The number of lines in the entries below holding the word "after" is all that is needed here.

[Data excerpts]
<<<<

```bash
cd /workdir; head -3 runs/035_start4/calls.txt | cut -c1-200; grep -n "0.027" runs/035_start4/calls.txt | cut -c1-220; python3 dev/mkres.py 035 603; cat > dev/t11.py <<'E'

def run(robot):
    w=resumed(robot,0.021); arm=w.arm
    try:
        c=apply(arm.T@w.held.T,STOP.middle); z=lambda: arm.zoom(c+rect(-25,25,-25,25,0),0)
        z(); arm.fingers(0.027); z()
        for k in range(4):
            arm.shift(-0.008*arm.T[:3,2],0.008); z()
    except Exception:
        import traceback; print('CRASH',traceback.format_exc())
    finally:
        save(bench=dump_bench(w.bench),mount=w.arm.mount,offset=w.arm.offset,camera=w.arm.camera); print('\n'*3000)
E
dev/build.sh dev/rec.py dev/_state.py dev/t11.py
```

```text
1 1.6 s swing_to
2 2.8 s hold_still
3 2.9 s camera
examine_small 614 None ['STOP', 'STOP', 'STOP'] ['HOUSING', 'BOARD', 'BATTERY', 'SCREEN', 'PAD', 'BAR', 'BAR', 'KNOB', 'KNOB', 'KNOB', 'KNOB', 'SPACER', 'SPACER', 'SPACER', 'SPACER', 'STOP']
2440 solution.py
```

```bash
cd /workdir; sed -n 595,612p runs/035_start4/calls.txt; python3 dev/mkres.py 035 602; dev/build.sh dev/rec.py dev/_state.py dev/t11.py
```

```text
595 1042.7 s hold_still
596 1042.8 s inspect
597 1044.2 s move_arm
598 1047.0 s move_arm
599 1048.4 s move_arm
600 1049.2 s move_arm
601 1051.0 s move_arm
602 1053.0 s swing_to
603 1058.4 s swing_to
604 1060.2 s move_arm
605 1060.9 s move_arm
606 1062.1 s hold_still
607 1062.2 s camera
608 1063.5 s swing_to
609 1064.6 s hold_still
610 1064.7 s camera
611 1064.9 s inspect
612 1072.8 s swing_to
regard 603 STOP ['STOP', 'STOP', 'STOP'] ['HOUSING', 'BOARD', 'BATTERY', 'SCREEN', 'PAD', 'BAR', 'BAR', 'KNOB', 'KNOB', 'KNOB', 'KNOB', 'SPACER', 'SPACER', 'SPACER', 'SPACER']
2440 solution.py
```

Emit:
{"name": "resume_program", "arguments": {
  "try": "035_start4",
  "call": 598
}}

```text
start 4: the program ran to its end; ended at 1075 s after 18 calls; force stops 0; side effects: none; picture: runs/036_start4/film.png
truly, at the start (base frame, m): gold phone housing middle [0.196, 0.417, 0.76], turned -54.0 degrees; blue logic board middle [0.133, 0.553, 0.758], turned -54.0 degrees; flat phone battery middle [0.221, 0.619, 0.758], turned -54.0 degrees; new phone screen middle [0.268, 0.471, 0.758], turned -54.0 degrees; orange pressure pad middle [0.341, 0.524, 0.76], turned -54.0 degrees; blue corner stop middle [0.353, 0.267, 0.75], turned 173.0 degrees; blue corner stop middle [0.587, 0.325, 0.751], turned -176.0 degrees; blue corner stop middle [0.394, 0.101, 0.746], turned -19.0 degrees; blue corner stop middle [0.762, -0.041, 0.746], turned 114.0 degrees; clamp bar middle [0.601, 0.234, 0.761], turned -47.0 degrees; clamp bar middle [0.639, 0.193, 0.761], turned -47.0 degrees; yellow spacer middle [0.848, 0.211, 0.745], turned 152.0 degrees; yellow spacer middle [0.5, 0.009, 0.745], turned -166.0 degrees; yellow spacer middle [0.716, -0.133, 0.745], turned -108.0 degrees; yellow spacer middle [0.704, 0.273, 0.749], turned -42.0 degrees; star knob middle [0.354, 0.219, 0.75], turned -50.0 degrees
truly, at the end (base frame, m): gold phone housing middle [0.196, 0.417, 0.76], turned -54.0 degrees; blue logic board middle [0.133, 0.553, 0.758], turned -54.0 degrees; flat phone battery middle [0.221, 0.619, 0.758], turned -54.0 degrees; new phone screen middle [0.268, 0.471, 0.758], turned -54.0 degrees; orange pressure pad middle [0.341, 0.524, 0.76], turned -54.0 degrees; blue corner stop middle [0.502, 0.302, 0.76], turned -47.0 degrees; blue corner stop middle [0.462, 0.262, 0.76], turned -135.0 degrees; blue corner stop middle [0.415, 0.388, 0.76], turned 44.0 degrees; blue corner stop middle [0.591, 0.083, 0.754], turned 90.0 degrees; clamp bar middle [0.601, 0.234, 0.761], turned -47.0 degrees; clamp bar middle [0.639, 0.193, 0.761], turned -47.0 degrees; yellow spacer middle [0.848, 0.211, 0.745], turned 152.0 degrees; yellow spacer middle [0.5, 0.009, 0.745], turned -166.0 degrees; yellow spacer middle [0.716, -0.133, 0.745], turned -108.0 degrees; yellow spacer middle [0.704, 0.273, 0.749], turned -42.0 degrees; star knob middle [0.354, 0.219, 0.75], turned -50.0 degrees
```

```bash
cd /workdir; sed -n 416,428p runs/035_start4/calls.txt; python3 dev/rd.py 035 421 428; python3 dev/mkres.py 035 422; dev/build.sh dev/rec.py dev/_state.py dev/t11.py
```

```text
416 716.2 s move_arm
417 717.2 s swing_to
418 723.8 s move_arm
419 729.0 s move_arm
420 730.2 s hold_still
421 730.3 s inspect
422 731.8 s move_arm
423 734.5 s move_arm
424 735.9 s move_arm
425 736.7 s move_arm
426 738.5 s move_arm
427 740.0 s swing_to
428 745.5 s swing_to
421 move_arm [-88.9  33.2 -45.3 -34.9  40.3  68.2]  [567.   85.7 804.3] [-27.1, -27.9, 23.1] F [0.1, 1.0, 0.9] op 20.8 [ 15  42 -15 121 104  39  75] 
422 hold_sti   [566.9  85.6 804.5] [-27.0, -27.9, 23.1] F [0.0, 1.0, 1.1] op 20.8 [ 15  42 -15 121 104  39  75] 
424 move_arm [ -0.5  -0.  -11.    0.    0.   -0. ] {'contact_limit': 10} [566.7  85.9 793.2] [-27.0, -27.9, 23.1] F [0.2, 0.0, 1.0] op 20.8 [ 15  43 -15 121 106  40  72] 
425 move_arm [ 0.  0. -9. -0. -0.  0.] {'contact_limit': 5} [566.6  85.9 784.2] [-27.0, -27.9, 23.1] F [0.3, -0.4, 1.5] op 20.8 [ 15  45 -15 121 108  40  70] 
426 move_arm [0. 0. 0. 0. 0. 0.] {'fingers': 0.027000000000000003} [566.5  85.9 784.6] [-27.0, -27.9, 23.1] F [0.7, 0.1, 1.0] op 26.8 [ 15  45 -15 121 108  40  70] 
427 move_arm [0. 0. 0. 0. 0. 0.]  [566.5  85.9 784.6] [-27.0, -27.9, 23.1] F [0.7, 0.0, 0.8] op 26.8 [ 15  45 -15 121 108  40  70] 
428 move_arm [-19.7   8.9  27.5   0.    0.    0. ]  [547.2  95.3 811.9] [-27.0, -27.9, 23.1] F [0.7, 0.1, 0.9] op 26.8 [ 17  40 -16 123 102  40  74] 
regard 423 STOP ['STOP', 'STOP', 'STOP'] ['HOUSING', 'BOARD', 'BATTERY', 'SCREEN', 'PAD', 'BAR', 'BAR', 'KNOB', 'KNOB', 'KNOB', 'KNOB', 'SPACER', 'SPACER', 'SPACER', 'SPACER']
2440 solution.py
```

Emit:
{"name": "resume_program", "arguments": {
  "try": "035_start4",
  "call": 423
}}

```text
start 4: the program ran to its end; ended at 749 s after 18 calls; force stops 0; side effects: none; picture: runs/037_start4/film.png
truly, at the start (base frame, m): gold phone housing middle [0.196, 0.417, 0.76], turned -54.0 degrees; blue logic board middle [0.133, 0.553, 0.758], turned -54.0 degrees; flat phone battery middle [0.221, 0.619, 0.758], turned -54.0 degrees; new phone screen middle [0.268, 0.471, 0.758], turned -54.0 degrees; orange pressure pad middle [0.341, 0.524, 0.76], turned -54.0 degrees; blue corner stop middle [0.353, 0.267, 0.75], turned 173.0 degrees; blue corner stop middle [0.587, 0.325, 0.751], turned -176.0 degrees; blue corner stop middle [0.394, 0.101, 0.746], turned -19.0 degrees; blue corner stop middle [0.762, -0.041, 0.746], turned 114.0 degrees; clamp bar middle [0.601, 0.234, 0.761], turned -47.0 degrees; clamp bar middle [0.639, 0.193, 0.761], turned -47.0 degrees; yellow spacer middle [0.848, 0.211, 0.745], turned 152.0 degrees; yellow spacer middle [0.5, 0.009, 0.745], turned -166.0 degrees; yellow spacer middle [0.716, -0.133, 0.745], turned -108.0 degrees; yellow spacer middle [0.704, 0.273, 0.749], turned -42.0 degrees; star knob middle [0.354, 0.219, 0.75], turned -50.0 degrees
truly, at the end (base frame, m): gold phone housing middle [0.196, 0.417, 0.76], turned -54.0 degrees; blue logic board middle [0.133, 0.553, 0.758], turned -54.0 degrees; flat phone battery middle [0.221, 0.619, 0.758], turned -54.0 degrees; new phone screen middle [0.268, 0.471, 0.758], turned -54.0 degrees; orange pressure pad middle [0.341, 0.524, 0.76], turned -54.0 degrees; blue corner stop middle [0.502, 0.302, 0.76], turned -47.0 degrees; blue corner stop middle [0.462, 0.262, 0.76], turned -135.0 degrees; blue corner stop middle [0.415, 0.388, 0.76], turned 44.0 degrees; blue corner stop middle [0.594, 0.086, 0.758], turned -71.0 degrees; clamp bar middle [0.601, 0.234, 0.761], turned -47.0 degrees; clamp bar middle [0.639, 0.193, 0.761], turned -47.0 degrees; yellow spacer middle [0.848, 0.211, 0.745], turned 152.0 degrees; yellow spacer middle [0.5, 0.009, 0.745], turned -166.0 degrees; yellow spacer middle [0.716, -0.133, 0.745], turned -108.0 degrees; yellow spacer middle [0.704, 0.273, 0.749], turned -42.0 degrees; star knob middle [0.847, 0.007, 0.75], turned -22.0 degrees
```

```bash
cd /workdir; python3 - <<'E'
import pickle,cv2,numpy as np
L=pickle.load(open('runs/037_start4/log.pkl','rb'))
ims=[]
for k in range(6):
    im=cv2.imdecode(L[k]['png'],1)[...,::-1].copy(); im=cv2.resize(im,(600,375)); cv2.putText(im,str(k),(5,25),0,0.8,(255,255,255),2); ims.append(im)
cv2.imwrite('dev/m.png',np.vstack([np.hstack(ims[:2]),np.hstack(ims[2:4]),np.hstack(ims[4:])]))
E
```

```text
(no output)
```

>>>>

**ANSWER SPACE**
2